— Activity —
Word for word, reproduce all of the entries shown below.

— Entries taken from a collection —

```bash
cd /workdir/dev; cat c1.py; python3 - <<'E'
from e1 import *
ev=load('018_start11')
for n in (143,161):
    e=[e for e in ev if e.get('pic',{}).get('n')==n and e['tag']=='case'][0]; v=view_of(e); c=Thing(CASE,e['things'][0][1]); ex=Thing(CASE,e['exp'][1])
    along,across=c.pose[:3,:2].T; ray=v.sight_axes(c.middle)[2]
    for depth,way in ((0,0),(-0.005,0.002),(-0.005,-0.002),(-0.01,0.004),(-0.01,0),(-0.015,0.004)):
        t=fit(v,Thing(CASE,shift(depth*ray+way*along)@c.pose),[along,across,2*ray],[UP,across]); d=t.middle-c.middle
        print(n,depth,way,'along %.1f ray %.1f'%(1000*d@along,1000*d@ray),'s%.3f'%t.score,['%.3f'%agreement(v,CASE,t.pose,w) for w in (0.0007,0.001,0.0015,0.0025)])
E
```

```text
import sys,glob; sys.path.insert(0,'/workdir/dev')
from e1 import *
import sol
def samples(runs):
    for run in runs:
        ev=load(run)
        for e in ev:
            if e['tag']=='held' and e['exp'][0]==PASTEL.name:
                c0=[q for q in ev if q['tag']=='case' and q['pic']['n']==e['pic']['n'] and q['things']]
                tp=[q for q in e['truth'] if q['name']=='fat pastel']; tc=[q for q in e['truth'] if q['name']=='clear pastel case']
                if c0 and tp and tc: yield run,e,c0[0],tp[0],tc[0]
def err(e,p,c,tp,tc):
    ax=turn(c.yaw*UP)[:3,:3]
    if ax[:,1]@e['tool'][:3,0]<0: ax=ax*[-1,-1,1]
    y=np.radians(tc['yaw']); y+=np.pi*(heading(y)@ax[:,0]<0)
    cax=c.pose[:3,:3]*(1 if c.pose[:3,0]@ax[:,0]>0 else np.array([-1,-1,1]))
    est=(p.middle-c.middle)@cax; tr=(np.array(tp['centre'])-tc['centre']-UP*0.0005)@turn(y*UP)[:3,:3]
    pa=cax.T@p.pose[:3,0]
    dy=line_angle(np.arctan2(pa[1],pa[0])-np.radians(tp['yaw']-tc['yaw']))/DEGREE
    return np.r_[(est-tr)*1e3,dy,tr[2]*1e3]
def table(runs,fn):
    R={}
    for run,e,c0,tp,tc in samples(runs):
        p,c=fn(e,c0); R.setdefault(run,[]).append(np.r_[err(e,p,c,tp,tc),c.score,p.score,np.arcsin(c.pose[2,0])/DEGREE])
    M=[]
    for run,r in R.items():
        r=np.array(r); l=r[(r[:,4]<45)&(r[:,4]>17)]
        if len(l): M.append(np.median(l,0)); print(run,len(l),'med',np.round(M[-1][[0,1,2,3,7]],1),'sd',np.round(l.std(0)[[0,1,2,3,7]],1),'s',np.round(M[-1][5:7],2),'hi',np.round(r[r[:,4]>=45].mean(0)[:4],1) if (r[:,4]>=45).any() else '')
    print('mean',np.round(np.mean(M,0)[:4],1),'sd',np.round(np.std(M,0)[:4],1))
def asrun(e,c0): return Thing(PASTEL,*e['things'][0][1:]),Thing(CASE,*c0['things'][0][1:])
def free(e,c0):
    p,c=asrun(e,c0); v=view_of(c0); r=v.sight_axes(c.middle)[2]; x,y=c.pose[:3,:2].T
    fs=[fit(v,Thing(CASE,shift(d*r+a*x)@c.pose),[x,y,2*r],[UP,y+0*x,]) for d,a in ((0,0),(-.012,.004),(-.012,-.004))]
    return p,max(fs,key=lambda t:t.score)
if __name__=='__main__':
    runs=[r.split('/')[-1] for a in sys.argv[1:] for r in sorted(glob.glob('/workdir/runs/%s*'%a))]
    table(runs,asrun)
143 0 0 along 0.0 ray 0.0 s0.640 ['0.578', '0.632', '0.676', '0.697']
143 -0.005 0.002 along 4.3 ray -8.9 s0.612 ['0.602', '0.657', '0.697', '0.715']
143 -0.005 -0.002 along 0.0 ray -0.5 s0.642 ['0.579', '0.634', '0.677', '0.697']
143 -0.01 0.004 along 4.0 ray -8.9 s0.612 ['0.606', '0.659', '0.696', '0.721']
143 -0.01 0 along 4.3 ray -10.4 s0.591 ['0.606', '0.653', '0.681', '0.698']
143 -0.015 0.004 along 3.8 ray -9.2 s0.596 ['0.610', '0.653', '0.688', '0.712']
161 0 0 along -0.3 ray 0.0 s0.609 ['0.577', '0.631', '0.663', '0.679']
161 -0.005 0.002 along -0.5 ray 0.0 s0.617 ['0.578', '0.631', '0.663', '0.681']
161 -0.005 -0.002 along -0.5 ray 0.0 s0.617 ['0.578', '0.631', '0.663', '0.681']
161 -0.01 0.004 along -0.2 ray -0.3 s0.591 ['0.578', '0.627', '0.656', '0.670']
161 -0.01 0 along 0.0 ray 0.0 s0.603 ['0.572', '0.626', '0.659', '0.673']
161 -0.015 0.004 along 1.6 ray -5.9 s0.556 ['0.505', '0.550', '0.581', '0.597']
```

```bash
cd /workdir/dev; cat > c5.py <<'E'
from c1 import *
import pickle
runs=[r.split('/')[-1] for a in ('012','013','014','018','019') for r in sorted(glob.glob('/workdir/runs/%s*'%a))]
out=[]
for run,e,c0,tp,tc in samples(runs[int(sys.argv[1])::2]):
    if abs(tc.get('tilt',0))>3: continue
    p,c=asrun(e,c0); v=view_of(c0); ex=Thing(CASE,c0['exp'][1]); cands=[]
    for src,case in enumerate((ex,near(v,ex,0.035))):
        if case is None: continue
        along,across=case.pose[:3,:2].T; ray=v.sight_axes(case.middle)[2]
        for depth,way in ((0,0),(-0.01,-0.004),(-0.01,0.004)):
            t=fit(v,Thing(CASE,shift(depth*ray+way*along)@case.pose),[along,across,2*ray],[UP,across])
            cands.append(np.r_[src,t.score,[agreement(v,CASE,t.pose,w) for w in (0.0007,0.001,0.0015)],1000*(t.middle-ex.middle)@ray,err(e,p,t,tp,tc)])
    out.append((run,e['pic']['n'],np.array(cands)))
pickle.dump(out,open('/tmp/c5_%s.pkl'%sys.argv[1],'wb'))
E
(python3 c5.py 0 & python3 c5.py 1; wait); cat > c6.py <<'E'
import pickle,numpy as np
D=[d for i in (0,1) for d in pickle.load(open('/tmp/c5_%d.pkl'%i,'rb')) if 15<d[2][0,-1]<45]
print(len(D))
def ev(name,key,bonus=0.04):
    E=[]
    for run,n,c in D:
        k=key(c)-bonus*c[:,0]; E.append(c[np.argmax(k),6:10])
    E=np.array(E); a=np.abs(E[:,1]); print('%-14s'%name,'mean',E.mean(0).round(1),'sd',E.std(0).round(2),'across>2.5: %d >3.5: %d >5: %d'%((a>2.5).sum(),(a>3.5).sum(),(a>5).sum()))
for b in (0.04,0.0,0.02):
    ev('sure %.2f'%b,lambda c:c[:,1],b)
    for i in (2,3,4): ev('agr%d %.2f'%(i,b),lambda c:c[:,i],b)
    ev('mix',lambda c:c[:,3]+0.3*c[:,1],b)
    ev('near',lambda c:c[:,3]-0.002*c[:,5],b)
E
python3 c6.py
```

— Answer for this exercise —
```bash
cd /workdir/dev; cat c1.py; python3 - <<'E'
from e1 import *
ev=load('018_start11')
for n in (143,161):
    e=[e for e in ev if e.get('pic',{}).get('n')==n and e['tag']=='case'][0]; v=view_of(e); c=Thing(CASE,e['things'][0][1]); ex=Thing(CASE,e['exp'][1])
    along,across=c.pose[:3,:2].T; ray=v.sight_axes(c.middle)[2]
    for depth,way in ((0,0),(-0.005,0.002),(-0.005,-0.002),(-0.01,0.004),(-0.01,0),(-0.015,0.004)):
        t=fit(v,Thing(CASE,shift(depth*ray+way*along)@c.pose),[along,across,2*ray],[UP,across]); d=t.middle-c.middle
        print(n,depth,way,'along %.1f ray %.1f'%(1000*d@along,1000*d@ray),'s%.3f'%t.score,['%.3f'%agreement(v,CASE,t.pose,w) for w in (0.0007,0.001,0.0015,0.0025)])
E
```

```text
import sys,glob; sys.path.insert(0,'/workdir/dev')
from e1 import *
import sol
def samples(runs):
    for run in runs:
        ev=load(run)
        for e in ev:
            if e['tag']=='held' and e['exp'][0]==PASTEL.name:
                c0=[q for q in ev if q['tag']=='case' and q['pic']['n']==e['pic']['n'] and q['things']]
                tp=[q for q in e['truth'] if q['name']=='fat pastel']; tc=[q for q in e['truth'] if q['name']=='clear pastel case']
                if c0 and tp and tc: yield run,e,c0[0],tp[0],tc[0]
def err(e,p,c,tp,tc):
    ax=turn(c.yaw*UP)[:3,:3]
    if ax[:,1]@e['tool'][:3,0]<0: ax=ax*[-1,-1,1]
    y=np.radians(tc['yaw']); y+=np.pi*(heading(y)@ax[:,0]<0)
    cax=c.pose[:3,:3]*(1 if c.pose[:3,0]@ax[:,0]>0 else np.array([-1,-1,1]))
    est=(p.middle-c.middle)@cax; tr=(np.array(tp['centre'])-tc['centre']-UP*0.0005)@turn(y*UP)[:3,:3]
    pa=cax.T@p.pose[:3,0]
    dy=line_angle(np.arctan2(pa[1],pa[0])-np.radians(tp['yaw']-tc['yaw']))/DEGREE
    return np.r_[(est-tr)*1e3,dy,tr[2]*1e3]
def table(runs,fn):
    R={}
    for run,e,c0,tp,tc in samples(runs):
        p,c=fn(e,c0); R.setdefault(run,[]).append(np.r_[err(e,p,c,tp,tc),c.score,p.score,np.arcsin(c.pose[2,0])/DEGREE])
    M=[]
    for run,r in R.items():
        r=np.array(r); l=r[(r[:,4]<45)&(r[:,4]>17)]
        if len(l): M.append(np.median(l,0)); print(run,len(l),'med',np.round(M[-1][[0,1,2,3,7]],1),'sd',np.round(l.std(0)[[0,1,2,3,7]],1),'s',np.round(M[-1][5:7],2),'hi',np.round(r[r[:,4]>=45].mean(0)[:4],1) if (r[:,4]>=45).any() else '')
    print('mean',np.round(np.mean(M,0)[:4],1),'sd',np.round(np.std(M,0)[:4],1))
def asrun(e,c0): return Thing(PASTEL,*e['things'][0][1:]),Thing(CASE,*c0['things'][0][1:])
def free(e,c0):
    p,c=asrun(e,c0); v=view_of(c0); r=v.sight_axes(c.middle)[2]; x,y=c.pose[:3,:2].T
    fs=[fit(v,Thing(CASE,shift(d*r+a*x)@c.pose),[x,y,2*r],[UP,y+0*x,]) for d,a in ((0,0),(-.012,.004),(-.012,-.004))]
    return p,max(fs,key=lambda t:t.score)
if __name__=='__main__':
    runs=[r.split('/')[-1] for a in sys.argv[1:] for r in sorted(glob.glob('/workdir/runs/%s*'%a))]
    table(runs,asrun)
143 0 0 along 0.0 ray 0.0 s0.640 ['0.578', '0.632', '0.676', '0.697']
143 -0.005 0.002 along 4.3 ray -8.9 s0.612 ['0.602', '0.657', '0.697', '0.715']
143 -0.005 -0.002 along 0.0 ray -0.5 s0.642 ['0.579', '0.634', '0.677', '0.697']
143 -0.01 0.004 along 4.0 ray -8.9 s0.612 ['0.606', '0.659', '0.696', '0.721']
143 -0.01 0 along 4.3 ray -10.4 s0.591 ['0.606', '0.653', '0.681', '0.698']
143 -0.015 0.004 along 3.8 ray -9.2 s0.596 ['0.610', '0.653', '0.688', '0.712']
161 0 0 along -0.3 ray 0.0 s0.609 ['0.577', '0.631', '0.663', '0.679']
161 -0.005 0.002 along -0.5 ray 0.0 s0.617 ['0.578', '0.631', '0.663', '0.681']
161 -0.005 -0.002 along -0.5 ray 0.0 s0.617 ['0.578', '0.631', '0.663', '0.681']
161 -0.01 0.004 along -0.2 ray -0.3 s0.591 ['0.578', '0.627', '0.656', '0.670']
161 -0.01 0 along 0.0 ray 0.0 s0.603 ['0.572', '0.626', '0.659', '0.673']
161 -0.015 0.004 along 1.6 ray -5.9 s0.556 ['0.505', '0.550', '0.581', '0.597']
```

```bash
cd /workdir/dev; cat > c5.py <<'E'
from c1 import *
import pickle
runs=[r.split('/')[-1] for a in ('012','013','014','018','019') for r in sorted(glob.glob('/workdir/runs/%s*'%a))]
out=[]
for run,e,c0,tp,tc in samples(runs[int(sys.argv[1])::2]):
    if abs(tc.get('tilt',0))>3: continue
    p,c=asrun(e,c0); v=view_of(c0); ex=Thing(CASE,c0['exp'][1]); cands=[]
    for src,case in enumerate((ex,near(v,ex,0.035))):
        if case is None: continue
        along,across=case.pose[:3,:2].T; ray=v.sight_axes(case.middle)[2]
        for depth,way in ((0,0),(-0.01,-0.004),(-0.01,0.004)):
            t=fit(v,Thing(CASE,shift(depth*ray+way*along)@case.pose),[along,across,2*ray],[UP,across])
            cands.append(np.r_[src,t.score,[agreement(v,CASE,t.pose,w) for w in (0.0007,0.001,0.0015)],1000*(t.middle-ex.middle)@ray,err(e,p,t,tp,tc)])
    out.append((run,e['pic']['n'],np.array(cands)))
pickle.dump(out,open('/tmp/c5_%s.pkl'%sys.argv[1],'wb'))
E
(python3 c5.py 0 & python3 c5.py 1; wait); cat > c6.py <<'E'
import pickle,numpy as np
D=[d for i in (0,1) for d in pickle.load(open('/tmp/c5_%d.pkl'%i,'rb')) if 15<d[2][0,-1]<45]
print(len(D))
def ev(name,key,bonus=0.04):
    E=[]
    for run,n,c in D:
        k=key(c)-bonus*c[:,0]; E.append(c[np.argmax(k),6:10])
    E=np.array(E); a=np.abs(E[:,1]); print('%-14s'%name,'mean',E.mean(0).round(1),'sd',E.std(0).round(2),'across>2.5: %d >3.5: %d >5: %d'%((a>2.5).sum(),(a>3.5).sum(),(a>5).sum()))
for b in (0.04,0.0,0.02):
    ev('sure %.2f'%b,lambda c:c[:,1],b)
    for i in (2,3,4): ev('agr%d %.2f'%(i,b),lambda c:c[:,i],b)
    ev('mix',lambda c:c[:,3]+0.3*c[:,1],b)
    ev('near',lambda c:c[:,3]-0.002*c[:,5],b)
E
python3 c6.py
```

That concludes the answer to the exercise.